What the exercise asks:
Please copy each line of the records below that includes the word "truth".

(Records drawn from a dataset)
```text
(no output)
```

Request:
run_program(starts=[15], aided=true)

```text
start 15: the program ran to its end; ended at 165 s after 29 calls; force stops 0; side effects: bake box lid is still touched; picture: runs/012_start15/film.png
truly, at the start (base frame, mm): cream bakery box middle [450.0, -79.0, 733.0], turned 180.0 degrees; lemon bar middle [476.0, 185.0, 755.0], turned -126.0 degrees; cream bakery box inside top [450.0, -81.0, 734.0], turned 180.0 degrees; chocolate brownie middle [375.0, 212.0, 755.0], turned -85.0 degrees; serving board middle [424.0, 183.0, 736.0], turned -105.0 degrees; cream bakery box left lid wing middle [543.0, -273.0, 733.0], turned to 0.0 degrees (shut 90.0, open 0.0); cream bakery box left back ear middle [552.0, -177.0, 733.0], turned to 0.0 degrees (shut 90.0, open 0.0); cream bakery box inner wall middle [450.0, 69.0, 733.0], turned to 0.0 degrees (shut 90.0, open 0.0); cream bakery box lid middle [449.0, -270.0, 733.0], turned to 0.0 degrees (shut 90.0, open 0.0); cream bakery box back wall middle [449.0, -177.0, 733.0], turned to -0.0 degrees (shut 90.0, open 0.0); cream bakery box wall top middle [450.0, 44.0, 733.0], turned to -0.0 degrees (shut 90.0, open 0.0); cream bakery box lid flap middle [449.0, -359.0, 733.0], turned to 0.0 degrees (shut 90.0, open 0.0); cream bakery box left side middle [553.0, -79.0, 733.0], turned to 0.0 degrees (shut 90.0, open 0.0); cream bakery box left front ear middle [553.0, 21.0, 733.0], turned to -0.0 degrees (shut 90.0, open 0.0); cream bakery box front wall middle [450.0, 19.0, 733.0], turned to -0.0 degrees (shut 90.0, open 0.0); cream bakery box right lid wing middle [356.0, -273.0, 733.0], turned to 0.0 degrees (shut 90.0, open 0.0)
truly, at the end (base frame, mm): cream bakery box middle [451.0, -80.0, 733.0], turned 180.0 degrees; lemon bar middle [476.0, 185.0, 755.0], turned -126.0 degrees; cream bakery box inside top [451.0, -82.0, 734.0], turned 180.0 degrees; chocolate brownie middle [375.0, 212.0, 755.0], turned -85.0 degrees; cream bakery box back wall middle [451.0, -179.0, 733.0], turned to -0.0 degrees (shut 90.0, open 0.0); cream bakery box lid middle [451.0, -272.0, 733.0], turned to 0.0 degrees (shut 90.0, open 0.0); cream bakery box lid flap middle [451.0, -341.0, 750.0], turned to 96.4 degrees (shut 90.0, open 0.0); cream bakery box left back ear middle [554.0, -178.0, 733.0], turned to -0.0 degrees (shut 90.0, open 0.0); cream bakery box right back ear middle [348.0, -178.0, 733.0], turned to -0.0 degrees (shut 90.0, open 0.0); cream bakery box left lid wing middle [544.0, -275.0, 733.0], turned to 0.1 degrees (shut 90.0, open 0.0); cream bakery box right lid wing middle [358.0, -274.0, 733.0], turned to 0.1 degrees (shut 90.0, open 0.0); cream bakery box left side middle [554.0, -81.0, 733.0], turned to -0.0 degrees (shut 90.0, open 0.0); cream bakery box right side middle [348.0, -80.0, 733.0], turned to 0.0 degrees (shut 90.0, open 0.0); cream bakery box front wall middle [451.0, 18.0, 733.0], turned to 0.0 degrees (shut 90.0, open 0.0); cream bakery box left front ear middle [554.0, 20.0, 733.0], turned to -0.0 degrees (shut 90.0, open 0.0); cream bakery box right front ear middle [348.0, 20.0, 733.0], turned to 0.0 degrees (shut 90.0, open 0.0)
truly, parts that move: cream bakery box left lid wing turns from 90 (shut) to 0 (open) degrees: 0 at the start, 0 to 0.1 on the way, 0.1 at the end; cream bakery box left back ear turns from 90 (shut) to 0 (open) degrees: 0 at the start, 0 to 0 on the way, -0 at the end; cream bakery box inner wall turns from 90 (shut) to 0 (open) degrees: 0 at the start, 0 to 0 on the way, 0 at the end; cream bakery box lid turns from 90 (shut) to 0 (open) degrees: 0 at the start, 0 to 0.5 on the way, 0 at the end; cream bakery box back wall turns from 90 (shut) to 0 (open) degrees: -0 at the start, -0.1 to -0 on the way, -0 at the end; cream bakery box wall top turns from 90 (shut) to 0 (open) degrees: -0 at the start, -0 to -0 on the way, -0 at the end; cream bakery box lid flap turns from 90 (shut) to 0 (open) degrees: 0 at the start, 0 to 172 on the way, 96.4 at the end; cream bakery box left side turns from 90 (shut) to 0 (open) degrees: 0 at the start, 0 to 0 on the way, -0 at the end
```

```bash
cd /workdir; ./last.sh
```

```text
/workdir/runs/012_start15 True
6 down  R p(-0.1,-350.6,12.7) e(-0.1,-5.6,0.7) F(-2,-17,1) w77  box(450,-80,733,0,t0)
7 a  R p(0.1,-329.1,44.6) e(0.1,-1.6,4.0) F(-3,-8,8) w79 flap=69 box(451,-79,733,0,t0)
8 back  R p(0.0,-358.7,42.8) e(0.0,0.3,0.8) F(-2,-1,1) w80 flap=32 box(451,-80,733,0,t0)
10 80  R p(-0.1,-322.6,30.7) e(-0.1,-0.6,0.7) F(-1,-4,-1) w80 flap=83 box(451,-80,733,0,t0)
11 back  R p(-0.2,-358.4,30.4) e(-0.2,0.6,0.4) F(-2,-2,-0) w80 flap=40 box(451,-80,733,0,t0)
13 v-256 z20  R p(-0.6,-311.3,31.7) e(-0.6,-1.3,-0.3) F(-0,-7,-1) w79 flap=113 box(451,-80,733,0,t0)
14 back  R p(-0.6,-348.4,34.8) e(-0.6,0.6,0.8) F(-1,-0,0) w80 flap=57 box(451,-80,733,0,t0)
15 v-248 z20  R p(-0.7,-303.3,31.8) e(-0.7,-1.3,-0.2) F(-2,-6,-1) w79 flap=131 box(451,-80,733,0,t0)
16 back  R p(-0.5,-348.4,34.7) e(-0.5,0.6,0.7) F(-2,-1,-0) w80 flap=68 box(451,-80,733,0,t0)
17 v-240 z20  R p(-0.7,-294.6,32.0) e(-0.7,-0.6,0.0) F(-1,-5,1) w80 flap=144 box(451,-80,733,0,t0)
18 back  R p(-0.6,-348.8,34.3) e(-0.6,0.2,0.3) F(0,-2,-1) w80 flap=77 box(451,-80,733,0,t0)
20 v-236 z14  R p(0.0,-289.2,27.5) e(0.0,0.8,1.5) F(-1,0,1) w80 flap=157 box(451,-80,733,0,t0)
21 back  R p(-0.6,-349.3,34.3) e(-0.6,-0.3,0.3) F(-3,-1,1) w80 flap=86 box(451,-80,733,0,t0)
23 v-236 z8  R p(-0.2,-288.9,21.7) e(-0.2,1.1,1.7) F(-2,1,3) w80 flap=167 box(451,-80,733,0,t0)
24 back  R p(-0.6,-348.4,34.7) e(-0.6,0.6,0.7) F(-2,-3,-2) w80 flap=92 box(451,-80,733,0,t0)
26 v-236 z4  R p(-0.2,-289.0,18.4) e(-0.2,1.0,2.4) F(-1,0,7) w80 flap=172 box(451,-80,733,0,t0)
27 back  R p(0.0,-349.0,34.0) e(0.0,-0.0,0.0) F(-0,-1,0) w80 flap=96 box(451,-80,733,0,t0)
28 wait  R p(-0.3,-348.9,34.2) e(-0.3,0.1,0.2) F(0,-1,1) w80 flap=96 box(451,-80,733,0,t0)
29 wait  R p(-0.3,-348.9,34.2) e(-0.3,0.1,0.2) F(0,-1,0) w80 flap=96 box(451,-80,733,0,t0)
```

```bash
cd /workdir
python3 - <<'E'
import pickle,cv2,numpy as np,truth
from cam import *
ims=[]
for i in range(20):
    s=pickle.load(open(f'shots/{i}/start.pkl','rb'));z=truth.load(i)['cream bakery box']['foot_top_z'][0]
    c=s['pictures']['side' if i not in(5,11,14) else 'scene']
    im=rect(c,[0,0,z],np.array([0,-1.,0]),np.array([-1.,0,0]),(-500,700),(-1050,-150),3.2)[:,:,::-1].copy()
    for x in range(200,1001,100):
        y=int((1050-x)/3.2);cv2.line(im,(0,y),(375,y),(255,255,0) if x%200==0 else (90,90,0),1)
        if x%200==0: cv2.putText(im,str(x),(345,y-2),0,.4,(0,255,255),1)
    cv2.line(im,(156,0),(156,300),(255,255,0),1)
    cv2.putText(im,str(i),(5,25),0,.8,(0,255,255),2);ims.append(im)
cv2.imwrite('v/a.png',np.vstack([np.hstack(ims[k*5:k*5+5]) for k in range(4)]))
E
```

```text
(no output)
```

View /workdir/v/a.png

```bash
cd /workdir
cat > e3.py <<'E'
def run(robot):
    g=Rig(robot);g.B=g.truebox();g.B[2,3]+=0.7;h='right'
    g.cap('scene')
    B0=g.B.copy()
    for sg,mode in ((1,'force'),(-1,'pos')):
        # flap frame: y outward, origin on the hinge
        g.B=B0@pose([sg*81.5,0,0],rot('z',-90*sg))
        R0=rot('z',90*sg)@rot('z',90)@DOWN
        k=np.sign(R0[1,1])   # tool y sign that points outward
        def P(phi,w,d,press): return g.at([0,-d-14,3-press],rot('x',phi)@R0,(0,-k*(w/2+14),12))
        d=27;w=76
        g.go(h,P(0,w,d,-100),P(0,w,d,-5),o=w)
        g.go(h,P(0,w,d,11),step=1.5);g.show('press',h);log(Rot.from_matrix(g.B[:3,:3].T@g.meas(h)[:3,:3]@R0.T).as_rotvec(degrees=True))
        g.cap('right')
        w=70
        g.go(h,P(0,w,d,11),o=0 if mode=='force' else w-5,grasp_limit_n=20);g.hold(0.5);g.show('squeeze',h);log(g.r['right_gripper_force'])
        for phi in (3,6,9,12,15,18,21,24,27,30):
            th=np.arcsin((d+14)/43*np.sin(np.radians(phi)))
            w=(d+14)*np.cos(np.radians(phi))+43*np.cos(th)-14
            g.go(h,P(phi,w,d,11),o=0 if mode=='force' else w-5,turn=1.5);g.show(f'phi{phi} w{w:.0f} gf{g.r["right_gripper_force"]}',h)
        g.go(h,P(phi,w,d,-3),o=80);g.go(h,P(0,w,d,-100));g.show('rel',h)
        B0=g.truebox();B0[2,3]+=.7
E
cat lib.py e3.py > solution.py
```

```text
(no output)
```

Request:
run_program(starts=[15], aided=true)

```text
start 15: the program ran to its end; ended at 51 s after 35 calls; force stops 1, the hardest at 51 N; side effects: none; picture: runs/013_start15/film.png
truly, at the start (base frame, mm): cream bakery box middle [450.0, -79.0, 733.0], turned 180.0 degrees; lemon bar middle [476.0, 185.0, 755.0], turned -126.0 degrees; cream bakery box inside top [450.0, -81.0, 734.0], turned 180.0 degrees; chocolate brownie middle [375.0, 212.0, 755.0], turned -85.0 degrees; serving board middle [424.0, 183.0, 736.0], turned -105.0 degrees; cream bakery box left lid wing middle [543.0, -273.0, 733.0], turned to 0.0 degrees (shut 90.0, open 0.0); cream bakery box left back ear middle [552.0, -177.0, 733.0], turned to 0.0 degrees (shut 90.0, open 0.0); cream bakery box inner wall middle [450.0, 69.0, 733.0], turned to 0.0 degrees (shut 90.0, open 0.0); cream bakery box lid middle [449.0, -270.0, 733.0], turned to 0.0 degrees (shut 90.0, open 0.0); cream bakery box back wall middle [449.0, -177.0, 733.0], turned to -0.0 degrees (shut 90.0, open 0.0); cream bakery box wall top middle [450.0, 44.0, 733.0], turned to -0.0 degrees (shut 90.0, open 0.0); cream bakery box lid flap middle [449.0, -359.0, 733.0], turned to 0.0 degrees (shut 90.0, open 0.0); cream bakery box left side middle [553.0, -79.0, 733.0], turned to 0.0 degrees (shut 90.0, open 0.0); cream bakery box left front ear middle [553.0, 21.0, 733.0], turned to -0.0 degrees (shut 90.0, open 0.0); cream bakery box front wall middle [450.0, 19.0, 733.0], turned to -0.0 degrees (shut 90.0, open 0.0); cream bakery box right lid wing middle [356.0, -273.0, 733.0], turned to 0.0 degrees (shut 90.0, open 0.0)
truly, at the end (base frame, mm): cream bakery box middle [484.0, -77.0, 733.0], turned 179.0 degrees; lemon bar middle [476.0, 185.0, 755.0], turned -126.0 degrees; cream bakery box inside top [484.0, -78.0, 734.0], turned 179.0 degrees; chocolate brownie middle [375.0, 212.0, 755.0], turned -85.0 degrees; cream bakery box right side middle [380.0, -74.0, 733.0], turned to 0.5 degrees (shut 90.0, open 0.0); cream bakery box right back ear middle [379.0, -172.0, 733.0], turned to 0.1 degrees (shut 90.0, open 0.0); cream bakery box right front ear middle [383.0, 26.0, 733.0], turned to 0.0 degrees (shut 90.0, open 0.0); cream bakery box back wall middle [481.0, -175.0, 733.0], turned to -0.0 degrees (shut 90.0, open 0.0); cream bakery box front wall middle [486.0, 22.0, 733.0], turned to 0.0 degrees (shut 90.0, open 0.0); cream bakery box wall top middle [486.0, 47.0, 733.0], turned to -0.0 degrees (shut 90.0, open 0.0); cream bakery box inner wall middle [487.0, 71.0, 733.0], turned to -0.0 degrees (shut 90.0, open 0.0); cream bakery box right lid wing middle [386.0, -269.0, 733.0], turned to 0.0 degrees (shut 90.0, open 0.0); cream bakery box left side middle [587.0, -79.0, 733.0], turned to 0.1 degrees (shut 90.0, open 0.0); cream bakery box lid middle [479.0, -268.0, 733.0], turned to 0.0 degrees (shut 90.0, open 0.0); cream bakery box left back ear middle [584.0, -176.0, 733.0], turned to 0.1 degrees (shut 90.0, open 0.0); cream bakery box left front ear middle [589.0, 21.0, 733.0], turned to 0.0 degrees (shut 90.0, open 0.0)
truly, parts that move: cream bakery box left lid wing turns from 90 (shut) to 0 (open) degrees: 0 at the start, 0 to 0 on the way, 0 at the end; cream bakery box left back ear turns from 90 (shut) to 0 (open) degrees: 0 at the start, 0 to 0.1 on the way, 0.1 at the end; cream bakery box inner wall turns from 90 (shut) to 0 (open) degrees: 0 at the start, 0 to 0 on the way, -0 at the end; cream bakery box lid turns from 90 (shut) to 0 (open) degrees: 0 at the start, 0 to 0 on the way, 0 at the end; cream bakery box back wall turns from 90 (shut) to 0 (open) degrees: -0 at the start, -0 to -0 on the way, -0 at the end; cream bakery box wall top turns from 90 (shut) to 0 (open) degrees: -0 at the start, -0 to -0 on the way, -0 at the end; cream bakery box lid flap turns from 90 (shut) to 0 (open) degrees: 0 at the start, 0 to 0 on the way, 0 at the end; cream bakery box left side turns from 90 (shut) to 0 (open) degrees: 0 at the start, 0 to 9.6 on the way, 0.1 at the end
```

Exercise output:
import pickle,cv2,numpy as np,truth
    s=pickle.load(open(f'shots/{i}/start.pkl','rb'));z=truth.load(i)['cream bakery box']['foot_top_z'][0]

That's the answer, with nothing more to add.